Il periodo in cui Roberto Morrione ebbe l’intuizione geniale di fondare un canale televisivo all-news coincise col mio ritorno in pianta stabile, dopo alcuni anni trascorsi come consulente esterno, negli uffici di Amnesty International Italia, in qualità di portavoce dell’associazione.
L’idea di uno spazio televisivo che fornisse, con continuità nel corso della giornata, notizie fresche e aggiornamenti delle precedenti era di per sé innovativa. Ma la politica editoriale di quello spazio avrebbe potuto prendere direzioni diverse: ad esempio, essere una sorta di servizio pubblico della politica, dando poco spazio al resto.
In quel resto, c’erano le “mie” notizie. Quelle che vivevano nelle periferie del mondo, scarsamente e raramente illuminate dall’informazione. Nei luoghi dove la regola del potere era il silenzio.
Grazie a Roberto, quelle notizie e quei luoghi iniziarono ad apparire. Non in risicati spazi televisivi notturni, ma nelle edizioni dei telegiornali, negli approfondimenti, nelle inchieste, nelle dirette.
Rai News 24 fu, con Roberto, qualcosa di profondamente diverso da ciò che era già allora, e ancora di più è diventato oggi, un format televisivo. Oggi, giornalisti dialogano con altri giornalisti, si fanno domande e si danno risposte su temi dei quali spesso conoscono poco. Oggi, le sedie dei dibattiti televisivi sono occupate da persone che parlano, con supponenza, di genocidi e altri crimini dopo aver concionato sul superbonus e pronti ad affrontare il successivo argomento, ad esempio il premierato.
No, Rai News 24 non era così: i giornalisti andavano sul posto, facevano domande a testimoni, sopravvissuti, protagonisti e vittime. In studio, erano invitati esperti e non opinionisti. Era la tv dell’autorevolezza, non dell’approssimazione. Si parlava di ciò che si sapeva e si taceva di ciò che non si sapeva. E tra quelle persone esperte, ogni tanto c’ero anch’io: su un tema, su un problema specifico. I diritti umani stavano diventando, grazie a Roberto, una sezione del palinsesto, un blocco di notizie.
Sarebbe ingeneroso dire che, dopo Roberto, c’è stato il buio. Ci sono colleghe e colleghi in Rai che sono stati uccisi mentre facevano giornalismo come Roberto aveva insegnato a fare: d’inchiesta, con la schiena dritta, senza fare sconti.
Però è proprio quell’idea che non va più per la maggiore: i diritti umani come sezione di notizie. La politica è chiamata a interpretare e a commentare ogni cosa.
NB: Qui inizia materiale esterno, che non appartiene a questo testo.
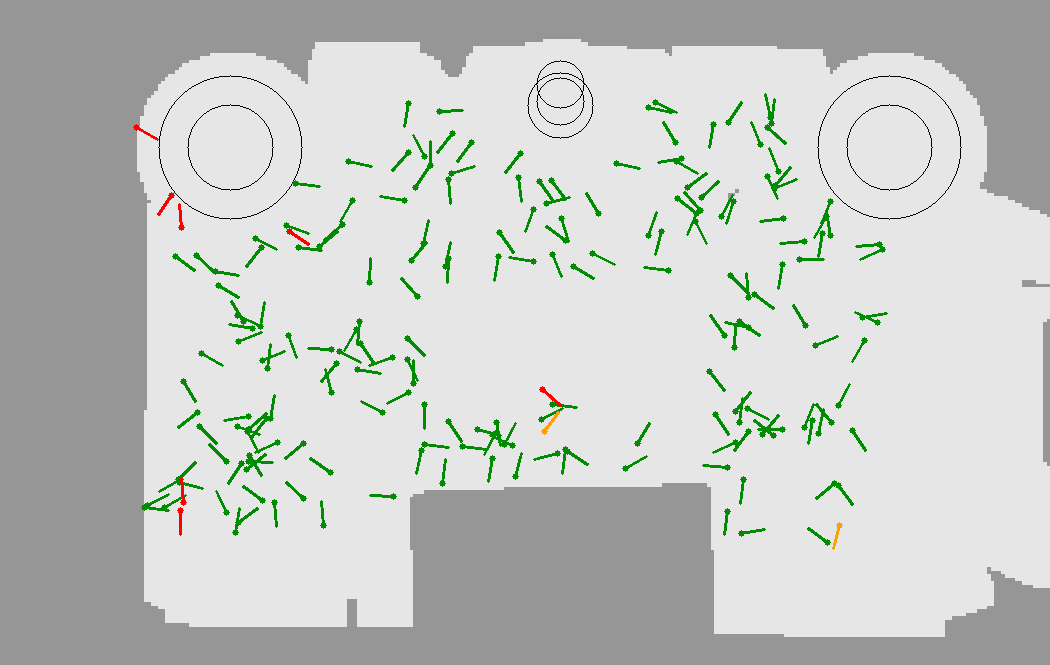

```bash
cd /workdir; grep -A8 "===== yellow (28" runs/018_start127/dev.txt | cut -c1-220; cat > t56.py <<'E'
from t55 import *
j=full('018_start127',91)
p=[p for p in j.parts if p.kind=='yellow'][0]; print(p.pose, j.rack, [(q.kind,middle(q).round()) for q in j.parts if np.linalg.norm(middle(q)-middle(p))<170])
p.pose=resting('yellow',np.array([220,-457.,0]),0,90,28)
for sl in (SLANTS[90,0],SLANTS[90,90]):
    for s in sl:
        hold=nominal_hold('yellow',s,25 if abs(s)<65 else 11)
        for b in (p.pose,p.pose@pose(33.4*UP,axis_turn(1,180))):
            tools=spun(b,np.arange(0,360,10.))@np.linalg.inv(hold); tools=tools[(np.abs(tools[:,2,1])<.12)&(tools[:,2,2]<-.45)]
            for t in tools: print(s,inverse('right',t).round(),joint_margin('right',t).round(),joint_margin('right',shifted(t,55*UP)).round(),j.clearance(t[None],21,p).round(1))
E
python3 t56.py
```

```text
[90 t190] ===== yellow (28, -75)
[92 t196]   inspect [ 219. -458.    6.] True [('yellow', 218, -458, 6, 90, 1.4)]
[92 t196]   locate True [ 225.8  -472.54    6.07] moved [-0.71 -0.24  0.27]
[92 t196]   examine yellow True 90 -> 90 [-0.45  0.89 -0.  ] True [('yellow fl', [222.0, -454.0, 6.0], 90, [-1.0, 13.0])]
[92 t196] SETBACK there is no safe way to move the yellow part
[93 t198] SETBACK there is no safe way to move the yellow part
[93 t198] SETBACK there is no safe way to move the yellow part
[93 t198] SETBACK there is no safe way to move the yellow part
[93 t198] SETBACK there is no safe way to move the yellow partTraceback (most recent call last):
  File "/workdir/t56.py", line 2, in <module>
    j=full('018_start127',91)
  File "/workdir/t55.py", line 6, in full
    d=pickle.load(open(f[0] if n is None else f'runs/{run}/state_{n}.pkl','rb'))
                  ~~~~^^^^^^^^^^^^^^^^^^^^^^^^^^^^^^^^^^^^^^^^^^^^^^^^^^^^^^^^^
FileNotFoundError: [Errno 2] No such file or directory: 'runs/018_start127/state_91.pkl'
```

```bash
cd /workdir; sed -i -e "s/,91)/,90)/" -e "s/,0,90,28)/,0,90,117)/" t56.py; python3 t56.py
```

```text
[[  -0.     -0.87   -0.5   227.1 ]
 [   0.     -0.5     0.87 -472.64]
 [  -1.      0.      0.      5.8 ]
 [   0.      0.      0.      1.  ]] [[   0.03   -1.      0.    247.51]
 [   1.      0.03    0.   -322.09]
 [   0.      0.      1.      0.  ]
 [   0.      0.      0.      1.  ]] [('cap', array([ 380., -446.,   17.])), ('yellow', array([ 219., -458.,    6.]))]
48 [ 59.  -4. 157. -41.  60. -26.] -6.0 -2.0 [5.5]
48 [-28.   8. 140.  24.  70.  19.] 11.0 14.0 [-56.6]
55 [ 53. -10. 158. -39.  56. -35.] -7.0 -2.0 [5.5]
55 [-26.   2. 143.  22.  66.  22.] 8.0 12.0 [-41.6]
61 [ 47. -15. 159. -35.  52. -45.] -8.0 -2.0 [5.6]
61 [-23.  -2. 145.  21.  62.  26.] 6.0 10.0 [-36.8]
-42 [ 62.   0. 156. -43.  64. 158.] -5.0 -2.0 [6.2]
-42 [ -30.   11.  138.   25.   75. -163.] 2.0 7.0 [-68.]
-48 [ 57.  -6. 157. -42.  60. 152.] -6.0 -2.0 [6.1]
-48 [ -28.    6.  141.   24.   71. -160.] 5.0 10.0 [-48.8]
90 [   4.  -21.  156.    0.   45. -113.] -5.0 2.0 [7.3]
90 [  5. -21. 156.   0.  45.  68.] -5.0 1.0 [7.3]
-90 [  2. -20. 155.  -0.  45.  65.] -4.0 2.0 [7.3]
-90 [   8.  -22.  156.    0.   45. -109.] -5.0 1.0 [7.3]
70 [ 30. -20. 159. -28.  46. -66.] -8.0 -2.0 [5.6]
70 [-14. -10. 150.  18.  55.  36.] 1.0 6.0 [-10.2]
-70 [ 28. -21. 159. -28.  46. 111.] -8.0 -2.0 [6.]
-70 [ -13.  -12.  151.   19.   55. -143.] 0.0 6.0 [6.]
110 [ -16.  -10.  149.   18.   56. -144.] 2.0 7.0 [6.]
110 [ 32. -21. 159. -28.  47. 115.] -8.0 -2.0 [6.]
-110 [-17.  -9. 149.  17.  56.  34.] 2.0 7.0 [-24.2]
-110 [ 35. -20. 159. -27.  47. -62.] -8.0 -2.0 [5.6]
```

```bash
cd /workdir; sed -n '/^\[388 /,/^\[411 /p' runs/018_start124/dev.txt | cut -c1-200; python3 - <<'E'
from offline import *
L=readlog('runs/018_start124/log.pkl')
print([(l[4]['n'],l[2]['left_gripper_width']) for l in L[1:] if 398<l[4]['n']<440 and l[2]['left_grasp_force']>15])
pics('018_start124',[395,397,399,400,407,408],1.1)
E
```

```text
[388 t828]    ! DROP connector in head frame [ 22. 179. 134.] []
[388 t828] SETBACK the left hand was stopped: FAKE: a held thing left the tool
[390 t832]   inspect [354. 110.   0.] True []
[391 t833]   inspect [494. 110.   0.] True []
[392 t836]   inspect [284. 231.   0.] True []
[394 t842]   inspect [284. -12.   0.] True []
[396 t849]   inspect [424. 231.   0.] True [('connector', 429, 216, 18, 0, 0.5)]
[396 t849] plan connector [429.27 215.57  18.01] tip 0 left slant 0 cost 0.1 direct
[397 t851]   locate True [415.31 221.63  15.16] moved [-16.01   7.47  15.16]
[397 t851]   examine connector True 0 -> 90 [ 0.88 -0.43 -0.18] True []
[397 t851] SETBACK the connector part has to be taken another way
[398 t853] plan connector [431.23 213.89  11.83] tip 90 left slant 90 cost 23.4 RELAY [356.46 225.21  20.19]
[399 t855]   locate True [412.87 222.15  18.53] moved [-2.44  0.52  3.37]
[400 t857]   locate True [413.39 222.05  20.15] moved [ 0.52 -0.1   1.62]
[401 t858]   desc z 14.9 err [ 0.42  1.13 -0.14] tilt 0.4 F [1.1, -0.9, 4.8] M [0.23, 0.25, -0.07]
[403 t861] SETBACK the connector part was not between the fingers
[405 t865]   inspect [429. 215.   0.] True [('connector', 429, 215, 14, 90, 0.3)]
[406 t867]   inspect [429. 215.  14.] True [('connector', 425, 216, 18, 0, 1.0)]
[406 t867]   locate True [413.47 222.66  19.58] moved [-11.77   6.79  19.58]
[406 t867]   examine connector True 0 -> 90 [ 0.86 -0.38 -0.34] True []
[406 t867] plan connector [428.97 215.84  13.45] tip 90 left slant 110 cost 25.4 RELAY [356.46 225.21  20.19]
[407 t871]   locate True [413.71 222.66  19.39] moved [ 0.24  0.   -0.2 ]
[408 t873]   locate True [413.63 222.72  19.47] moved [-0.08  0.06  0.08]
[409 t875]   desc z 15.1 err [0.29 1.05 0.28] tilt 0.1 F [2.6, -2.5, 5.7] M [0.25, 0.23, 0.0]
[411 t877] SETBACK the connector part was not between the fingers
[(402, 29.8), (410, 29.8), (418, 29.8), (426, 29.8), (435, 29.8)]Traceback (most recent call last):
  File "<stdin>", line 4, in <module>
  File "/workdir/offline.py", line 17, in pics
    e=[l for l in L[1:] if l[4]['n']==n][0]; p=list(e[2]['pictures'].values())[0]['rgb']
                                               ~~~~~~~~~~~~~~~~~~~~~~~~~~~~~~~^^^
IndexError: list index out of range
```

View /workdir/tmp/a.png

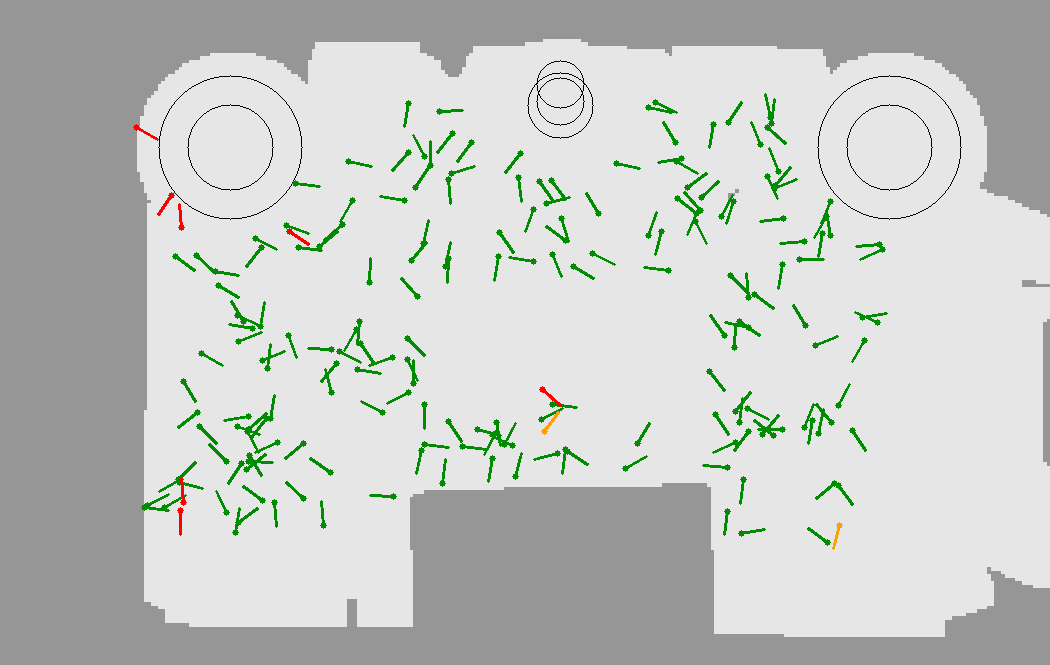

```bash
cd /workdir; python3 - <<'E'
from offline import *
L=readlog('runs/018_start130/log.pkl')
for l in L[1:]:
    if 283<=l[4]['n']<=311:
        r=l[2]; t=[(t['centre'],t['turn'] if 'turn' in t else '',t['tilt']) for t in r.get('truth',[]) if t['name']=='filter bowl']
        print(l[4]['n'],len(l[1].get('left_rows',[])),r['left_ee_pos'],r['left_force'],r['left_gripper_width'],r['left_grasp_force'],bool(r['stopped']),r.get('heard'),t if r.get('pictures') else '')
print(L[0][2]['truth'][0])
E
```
Oggi, negli studi televisivi, se c’è un’alluvione si chiama un esperto di clima; se c’è un terremoto s’invita uno studioso dei movimenti sismici. Ma se c’è un naufragio di persone migranti, si chiamano gli schieramenti opposti della politica. A Roberto non sarebbe interessato il loro parere. Avrebbe chiamato me e colleghe e colleghi delle organizzazioni per i diritti umani.